On 2020/2/28 3:17, Richard Henderson wrote:
On 2/25/20 2:35 AM, LIU Zhiwei wrote:
+static bool vext_check_reg(DisasContext *s, uint32_t reg, bool widen)
+{
+    int legal = widen ? 2 << s->lmul : 1 << s->lmul;
+
+    return !((s->lmul == 0x3 && widen) || (reg % legal));
+}
+
+static bool vext_check_overlap_mask(DisasContext *s, uint32_t vd, bool vm)
+{
+    return !(s->lmul > 1 && vm == 0 && vd == 0);
+}
+
+static bool vext_check_nf(DisasContext *s, uint32_t nf)
+{
+    return s->lmul * (nf + 1) <= 8;
+}
Some commentary would be good here, quoting the rule being applied.  E.g. "The
destination vector register group for a masked vector instruction can only
overlap the source mask regis-
ter (v0) when LMUL=1. (Section 5.3)"
Good idea.

      
+static bool ld_us_op(DisasContext *s, arg_r2nfvm *a, uint8_t seq)
+{
+    uint8_t nf = a->nf + 1;
Perhaps NF should have the +1 done during decode, so that it cannot be
forgotten here or elsewhere. 

Perhaps not.

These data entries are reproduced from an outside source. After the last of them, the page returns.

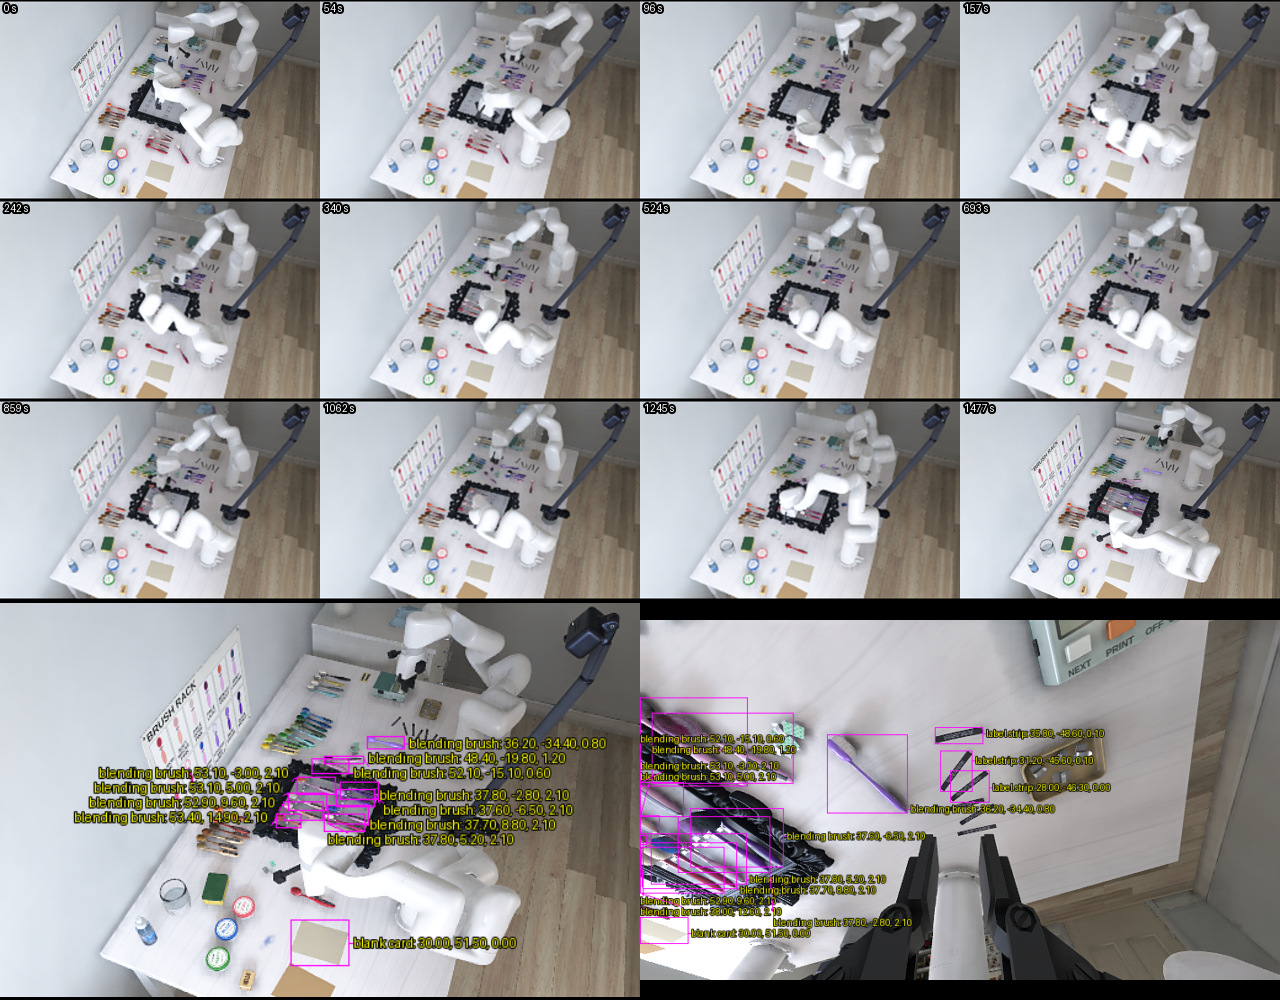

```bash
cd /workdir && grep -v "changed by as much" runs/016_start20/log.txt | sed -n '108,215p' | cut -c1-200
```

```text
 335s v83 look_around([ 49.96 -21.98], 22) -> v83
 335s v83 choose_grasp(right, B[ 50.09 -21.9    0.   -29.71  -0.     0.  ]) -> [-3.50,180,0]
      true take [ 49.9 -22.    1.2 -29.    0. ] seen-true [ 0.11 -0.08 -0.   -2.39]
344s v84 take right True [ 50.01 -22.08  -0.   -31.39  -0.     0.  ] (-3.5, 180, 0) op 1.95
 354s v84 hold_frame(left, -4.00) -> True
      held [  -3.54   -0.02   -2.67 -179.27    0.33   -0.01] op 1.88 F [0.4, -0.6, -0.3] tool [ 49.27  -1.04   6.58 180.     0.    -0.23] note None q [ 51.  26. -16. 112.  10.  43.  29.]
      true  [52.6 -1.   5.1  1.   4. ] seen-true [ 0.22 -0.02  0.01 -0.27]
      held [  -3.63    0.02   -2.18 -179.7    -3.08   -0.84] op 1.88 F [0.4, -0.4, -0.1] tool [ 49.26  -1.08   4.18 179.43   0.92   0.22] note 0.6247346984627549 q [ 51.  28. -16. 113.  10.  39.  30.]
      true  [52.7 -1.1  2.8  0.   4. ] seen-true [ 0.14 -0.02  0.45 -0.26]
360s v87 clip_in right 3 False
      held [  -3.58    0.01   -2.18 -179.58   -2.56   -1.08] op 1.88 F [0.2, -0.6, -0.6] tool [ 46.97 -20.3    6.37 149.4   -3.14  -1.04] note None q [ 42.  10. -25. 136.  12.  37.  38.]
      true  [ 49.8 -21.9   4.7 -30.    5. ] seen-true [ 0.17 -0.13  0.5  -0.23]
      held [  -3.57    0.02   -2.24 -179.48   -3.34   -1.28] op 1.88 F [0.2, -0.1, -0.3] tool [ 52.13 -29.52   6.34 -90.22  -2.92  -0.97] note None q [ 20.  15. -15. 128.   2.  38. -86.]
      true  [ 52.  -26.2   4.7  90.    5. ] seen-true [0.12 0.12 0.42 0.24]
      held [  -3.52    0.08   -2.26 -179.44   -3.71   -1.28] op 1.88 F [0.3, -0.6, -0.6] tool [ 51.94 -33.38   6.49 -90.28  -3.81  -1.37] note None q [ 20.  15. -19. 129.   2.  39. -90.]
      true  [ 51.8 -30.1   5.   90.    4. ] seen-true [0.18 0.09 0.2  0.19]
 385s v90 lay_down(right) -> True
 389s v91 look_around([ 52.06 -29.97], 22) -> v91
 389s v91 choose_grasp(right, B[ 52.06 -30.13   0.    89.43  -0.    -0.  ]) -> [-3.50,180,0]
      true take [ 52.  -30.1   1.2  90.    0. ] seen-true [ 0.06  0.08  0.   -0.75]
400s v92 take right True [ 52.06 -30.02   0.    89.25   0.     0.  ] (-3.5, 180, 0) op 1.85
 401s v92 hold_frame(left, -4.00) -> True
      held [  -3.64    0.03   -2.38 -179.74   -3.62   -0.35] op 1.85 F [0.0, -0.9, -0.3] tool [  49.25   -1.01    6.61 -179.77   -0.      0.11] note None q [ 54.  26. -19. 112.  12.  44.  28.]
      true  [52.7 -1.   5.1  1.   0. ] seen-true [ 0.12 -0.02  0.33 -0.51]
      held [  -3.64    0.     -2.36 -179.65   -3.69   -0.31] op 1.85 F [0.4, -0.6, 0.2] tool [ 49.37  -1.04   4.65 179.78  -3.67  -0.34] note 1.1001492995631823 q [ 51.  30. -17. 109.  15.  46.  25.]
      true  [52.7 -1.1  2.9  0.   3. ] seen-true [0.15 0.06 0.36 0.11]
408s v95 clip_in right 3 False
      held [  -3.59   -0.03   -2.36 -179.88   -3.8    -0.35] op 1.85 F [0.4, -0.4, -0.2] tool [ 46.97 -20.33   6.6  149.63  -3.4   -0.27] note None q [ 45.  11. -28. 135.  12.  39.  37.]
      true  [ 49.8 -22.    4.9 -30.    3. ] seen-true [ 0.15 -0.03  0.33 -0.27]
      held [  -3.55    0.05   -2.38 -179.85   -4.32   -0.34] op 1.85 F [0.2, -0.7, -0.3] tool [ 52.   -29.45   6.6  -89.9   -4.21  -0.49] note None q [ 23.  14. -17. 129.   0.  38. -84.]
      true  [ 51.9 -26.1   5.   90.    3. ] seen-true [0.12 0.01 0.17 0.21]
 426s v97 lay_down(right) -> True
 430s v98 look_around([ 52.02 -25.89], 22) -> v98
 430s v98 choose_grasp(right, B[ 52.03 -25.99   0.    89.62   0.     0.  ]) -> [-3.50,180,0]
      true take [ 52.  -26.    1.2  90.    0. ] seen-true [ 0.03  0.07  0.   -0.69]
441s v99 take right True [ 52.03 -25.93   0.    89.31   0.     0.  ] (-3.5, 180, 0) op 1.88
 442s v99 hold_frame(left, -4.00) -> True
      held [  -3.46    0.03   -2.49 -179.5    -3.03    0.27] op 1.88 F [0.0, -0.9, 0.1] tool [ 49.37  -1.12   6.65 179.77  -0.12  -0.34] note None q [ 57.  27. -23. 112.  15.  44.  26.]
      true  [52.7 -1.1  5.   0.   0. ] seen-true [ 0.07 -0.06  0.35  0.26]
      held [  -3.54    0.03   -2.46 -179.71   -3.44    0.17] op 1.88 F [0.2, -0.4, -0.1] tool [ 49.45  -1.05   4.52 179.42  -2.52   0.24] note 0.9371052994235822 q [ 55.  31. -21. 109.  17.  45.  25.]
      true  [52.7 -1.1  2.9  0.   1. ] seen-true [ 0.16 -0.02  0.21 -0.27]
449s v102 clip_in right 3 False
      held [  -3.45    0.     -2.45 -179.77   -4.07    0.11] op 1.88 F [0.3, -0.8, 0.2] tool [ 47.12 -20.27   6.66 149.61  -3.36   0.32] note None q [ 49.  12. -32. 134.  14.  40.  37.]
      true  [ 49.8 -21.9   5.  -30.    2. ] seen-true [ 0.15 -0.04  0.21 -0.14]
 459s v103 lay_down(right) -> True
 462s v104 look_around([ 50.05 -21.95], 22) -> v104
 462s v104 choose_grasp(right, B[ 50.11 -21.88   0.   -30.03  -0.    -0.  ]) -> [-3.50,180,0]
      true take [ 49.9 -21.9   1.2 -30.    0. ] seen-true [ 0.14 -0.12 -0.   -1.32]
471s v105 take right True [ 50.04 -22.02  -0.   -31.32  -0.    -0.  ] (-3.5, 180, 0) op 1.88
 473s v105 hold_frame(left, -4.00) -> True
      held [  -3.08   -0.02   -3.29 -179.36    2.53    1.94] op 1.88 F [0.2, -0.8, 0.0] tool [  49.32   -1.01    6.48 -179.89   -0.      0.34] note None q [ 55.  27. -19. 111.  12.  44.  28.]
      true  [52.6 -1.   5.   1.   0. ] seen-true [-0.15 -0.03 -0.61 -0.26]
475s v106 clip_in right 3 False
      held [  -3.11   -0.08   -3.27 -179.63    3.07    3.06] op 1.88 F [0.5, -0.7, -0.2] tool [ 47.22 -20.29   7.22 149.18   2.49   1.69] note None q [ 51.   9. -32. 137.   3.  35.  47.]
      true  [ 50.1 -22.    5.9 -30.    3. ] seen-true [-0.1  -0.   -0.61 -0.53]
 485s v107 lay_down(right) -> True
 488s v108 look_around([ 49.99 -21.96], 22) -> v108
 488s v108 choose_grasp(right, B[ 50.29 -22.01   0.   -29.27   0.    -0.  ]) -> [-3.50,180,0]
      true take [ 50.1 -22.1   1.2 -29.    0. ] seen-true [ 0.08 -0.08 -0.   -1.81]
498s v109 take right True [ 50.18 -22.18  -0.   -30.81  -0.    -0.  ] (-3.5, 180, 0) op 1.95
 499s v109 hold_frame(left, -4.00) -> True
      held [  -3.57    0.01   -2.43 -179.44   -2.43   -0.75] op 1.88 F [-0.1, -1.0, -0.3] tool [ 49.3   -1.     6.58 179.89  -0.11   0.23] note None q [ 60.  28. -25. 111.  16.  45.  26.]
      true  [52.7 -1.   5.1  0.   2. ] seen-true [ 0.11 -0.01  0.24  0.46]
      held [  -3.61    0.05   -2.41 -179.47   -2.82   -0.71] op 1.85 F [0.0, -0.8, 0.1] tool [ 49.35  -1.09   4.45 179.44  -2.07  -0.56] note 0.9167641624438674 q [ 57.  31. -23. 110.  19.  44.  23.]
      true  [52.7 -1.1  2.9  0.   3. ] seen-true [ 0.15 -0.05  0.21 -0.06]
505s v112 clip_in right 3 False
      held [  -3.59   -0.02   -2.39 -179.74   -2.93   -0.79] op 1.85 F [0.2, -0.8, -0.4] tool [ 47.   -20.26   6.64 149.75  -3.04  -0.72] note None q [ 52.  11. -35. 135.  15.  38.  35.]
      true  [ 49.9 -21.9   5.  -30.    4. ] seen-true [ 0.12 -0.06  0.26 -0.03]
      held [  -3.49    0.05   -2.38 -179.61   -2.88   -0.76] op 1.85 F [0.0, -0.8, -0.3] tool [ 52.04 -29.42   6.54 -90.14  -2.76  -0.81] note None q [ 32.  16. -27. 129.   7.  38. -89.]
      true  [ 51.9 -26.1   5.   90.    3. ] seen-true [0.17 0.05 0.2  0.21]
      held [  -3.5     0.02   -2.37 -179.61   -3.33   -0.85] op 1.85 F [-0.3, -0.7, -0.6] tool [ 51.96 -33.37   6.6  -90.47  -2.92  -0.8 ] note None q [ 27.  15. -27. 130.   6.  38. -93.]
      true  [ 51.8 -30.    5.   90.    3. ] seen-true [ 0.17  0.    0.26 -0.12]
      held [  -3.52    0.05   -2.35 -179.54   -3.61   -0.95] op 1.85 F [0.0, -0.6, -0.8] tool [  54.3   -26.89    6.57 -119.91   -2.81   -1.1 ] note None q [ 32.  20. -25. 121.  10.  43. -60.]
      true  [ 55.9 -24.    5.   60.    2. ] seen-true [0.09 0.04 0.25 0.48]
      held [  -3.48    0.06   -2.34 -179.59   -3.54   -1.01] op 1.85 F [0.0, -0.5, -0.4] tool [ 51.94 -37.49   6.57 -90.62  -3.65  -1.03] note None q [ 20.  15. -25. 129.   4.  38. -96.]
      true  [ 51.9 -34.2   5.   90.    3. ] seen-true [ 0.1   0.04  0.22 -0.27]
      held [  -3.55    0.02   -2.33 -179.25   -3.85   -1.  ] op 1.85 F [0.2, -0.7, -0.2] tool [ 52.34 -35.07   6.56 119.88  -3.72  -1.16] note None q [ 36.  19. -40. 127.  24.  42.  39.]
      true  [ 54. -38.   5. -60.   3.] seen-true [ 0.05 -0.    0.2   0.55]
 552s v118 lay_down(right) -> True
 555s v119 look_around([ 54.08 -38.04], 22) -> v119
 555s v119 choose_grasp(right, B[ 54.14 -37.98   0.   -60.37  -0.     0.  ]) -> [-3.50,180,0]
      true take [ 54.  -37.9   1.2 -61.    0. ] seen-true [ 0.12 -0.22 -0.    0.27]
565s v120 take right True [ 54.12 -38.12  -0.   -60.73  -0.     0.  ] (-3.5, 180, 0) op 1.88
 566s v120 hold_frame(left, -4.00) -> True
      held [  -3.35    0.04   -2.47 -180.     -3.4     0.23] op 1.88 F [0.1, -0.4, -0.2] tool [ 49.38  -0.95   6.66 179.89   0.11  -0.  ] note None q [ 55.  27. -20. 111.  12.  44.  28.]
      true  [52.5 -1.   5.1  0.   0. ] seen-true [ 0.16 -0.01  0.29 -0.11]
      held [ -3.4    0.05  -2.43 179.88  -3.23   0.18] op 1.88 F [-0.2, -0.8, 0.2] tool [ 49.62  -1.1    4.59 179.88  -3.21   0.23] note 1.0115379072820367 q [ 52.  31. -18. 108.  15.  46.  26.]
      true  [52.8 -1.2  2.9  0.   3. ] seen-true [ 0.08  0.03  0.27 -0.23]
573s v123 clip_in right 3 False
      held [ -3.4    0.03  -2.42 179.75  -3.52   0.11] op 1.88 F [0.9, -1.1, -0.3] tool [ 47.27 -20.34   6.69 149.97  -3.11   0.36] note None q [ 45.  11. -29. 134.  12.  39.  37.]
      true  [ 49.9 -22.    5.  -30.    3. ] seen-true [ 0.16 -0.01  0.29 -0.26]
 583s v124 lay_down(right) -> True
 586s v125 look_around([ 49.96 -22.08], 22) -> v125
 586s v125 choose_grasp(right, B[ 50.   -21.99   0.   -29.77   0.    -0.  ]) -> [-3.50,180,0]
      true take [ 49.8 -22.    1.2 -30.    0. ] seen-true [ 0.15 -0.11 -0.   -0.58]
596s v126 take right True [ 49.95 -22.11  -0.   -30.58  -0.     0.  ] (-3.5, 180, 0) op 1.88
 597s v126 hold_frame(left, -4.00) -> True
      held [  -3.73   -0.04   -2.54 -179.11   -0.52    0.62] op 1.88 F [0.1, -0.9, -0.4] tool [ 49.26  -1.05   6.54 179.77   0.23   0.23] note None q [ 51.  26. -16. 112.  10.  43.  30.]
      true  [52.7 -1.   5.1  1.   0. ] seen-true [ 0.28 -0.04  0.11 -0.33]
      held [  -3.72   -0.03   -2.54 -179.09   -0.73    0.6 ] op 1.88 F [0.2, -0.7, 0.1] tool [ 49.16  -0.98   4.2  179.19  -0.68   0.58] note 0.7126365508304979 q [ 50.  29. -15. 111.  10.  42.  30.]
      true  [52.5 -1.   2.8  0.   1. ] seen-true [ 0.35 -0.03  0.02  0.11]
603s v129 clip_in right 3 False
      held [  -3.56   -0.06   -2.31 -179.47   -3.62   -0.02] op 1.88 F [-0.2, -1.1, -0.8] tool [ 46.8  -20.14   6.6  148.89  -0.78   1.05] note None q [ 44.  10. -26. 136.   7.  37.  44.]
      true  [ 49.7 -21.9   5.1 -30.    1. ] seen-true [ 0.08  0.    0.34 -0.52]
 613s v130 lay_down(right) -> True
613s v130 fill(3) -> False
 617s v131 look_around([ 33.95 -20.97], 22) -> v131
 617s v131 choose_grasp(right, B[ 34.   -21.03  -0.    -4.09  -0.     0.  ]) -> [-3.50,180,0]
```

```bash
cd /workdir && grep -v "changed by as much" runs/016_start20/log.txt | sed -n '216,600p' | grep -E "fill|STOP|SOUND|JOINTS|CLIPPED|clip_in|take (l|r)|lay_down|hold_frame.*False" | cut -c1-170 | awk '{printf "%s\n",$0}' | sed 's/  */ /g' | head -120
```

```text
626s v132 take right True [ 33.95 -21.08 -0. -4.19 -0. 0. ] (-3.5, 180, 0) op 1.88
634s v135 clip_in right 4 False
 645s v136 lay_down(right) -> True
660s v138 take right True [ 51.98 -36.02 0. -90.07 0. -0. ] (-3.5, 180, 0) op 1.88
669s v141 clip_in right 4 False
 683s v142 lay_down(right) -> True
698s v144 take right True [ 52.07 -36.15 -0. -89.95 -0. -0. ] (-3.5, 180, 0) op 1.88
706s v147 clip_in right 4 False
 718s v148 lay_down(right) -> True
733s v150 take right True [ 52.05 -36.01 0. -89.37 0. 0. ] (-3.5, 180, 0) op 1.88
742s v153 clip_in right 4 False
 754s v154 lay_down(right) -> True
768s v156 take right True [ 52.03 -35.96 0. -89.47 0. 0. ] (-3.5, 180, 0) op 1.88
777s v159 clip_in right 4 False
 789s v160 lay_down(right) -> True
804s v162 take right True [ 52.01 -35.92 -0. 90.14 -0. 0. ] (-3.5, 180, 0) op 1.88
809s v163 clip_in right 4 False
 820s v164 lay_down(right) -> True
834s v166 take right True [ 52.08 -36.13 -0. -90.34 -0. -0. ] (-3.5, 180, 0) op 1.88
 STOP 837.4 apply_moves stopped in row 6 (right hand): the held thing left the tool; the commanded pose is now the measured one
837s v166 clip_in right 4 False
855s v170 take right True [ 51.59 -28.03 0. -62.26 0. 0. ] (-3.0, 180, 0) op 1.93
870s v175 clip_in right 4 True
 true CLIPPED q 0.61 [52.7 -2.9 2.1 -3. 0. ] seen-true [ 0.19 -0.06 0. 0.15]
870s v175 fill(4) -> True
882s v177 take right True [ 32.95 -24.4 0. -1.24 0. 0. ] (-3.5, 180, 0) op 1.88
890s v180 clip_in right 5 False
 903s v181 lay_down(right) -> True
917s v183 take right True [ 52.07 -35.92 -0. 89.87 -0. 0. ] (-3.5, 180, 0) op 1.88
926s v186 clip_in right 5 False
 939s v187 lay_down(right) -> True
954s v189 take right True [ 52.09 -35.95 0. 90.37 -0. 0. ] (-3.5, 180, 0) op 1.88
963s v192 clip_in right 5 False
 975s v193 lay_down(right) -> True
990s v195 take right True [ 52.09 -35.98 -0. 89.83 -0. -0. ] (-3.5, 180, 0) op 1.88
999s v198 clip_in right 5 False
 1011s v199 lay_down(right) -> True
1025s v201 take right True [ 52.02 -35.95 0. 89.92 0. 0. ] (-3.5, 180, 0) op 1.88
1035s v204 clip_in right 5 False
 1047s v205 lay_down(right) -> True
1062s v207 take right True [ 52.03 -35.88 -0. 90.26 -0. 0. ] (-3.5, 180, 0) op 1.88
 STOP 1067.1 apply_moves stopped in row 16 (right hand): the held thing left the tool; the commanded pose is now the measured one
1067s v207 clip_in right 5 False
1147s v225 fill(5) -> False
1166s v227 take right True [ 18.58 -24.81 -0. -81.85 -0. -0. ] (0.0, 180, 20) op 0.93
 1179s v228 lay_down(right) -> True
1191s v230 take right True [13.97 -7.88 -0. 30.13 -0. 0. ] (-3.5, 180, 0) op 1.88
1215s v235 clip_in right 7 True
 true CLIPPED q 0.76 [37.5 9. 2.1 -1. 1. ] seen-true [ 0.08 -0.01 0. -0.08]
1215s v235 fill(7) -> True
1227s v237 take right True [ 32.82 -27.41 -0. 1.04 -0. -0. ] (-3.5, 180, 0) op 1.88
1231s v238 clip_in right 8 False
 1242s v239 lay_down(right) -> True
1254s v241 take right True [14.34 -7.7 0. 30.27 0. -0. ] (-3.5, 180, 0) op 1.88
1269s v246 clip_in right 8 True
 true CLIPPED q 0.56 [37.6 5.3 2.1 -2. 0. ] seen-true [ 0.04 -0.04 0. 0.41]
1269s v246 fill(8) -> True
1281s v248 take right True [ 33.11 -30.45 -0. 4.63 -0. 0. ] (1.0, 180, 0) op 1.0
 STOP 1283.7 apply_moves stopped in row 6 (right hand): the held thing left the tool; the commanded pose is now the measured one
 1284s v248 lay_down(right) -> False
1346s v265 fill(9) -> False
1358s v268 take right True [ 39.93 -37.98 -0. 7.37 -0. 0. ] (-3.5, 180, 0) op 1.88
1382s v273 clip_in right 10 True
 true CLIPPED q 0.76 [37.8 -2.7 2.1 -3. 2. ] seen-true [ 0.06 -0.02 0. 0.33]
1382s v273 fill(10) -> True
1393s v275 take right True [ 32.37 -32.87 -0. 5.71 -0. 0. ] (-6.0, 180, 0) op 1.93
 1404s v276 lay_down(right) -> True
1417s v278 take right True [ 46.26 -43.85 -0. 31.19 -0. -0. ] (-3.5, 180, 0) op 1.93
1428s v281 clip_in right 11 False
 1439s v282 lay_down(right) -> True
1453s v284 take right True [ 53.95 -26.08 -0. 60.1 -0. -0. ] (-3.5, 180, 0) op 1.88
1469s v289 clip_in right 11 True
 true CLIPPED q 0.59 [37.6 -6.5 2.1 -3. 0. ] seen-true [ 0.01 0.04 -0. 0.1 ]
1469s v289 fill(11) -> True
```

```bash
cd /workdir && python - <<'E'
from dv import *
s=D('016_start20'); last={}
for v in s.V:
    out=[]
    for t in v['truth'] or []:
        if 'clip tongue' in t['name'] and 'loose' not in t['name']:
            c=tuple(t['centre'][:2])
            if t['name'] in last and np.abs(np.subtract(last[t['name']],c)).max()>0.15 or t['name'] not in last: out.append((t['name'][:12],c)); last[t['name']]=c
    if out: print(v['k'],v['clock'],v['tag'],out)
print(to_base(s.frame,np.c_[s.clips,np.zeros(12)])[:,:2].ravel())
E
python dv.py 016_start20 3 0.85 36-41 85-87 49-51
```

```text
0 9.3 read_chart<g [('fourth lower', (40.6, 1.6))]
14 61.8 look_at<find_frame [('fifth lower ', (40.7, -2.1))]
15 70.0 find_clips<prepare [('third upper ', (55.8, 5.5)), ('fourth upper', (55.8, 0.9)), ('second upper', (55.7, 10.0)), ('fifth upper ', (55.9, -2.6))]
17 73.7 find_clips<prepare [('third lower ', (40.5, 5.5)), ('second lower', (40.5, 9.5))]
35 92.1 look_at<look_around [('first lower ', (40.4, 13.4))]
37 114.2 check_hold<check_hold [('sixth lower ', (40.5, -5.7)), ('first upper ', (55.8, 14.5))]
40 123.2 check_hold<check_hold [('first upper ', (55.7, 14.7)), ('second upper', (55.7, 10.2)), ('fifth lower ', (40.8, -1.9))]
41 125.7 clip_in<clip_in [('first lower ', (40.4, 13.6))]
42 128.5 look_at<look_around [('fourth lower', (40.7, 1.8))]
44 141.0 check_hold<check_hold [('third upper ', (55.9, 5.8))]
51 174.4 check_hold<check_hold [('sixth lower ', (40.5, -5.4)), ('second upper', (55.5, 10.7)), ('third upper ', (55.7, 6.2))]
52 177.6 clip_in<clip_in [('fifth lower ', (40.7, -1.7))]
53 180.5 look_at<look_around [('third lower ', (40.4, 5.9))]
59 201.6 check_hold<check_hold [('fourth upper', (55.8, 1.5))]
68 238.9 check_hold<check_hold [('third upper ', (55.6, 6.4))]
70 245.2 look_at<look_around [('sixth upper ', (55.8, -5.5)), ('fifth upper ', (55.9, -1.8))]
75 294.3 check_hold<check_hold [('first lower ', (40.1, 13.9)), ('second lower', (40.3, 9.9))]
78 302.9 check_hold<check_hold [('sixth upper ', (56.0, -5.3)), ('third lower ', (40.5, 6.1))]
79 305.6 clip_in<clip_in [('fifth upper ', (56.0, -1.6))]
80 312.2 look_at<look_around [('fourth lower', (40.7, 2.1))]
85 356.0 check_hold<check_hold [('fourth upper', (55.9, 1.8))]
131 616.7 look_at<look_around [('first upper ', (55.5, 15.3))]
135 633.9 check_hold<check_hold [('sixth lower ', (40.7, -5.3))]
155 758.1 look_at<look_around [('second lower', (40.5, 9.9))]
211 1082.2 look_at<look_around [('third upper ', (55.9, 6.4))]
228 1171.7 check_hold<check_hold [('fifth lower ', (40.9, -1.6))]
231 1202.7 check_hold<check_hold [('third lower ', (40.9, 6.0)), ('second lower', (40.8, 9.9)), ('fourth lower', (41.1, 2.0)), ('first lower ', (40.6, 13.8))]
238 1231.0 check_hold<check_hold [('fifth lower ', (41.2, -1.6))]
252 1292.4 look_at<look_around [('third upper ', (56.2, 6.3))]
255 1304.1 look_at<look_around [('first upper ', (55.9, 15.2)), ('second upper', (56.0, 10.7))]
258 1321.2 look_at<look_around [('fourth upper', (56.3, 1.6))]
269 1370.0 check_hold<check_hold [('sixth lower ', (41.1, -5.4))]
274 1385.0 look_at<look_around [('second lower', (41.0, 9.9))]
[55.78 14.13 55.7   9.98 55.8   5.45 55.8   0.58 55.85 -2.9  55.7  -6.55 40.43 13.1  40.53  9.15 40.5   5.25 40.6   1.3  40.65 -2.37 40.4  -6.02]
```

It will  not be used elsewhere. And it will need one more bit in FIELD().
 E.g.

%nf      31:3  !function=ex_plus_1
@r2_nfvm ... ... vm:1 ..... ..... ... ..... ....... \
         &r2nfvm %nf %rs1 %rd

Where ex_plus_1 is the obvious modification of ex_shift_1().

      
+static inline uint32_t vext_nf(uint32_t desc)
+{
+    return (simd_data(desc) >> 11) & 0xf;
+}
+
+static inline uint32_t vext_mlen(uint32_t desc)
+{
+    return simd_data(desc) & 0xff;
+}
+
+static inline uint32_t vext_vm(uint32_t desc)
+{
+    return (simd_data(desc) >> 8) & 0x1;
+}
+
+static inline uint32_t vext_lmul(uint32_t desc)
+{
+    return (simd_data(desc) >> 9) & 0x3;
+}
You should use FIELD() to define the fields, and then use FIELD_EX32 and
FIELD_DP32 to reference them.
Nice, I will find some place to define the fields.

      
+/*
+ * This function checks watchpoint before real load operation.
+ *
+ * In softmmu mode, the TLB API probe_access is enough for watchpoint check.
+ * In user mode, there is no watchpoint support now.
+ *
+ * It will triggle an exception if there is no mapping in TLB
trigger.
Yes.

      
+ * and page table walk can't fill the TLB entry. Then the guest
+ * software can return here after process the exception or never return.
+ */
+static void probe_read_access(CPURISCVState *env, target_ulong addr,
+        target_ulong len, uintptr_t ra)
+{
+    while (len) {
+        const target_ulong pagelen = -(addr | TARGET_PAGE_MASK);
+        const target_ulong curlen = MIN(pagelen, len);
+
+        probe_read(env, addr, curlen, cpu_mmu_index(env, false), ra);
+        addr += curlen;
+        len -= curlen;
+    }
+}
+
+static void probe_write_access(CPURISCVState *env, target_ulong addr,
+        target_ulong len, uintptr_t ra)
+{
+    while (len) {
+        const target_ulong pagelen = -(addr | TARGET_PAGE_MASK);
+        const target_ulong curlen = MIN(pagelen, len);
+
+        probe_write(env, addr, curlen, cpu_mmu_index(env, false), ra);
+        addr += curlen;
+        len -= curlen;
+    }
+}
A loop is overkill -- the access cannot span to 3 pages.  
Yes, I will just do as you suggest!

In the unit stride load, without mask,  the max access len is checked . It is 512 in bytes.
And current target page is 4096 in bytes.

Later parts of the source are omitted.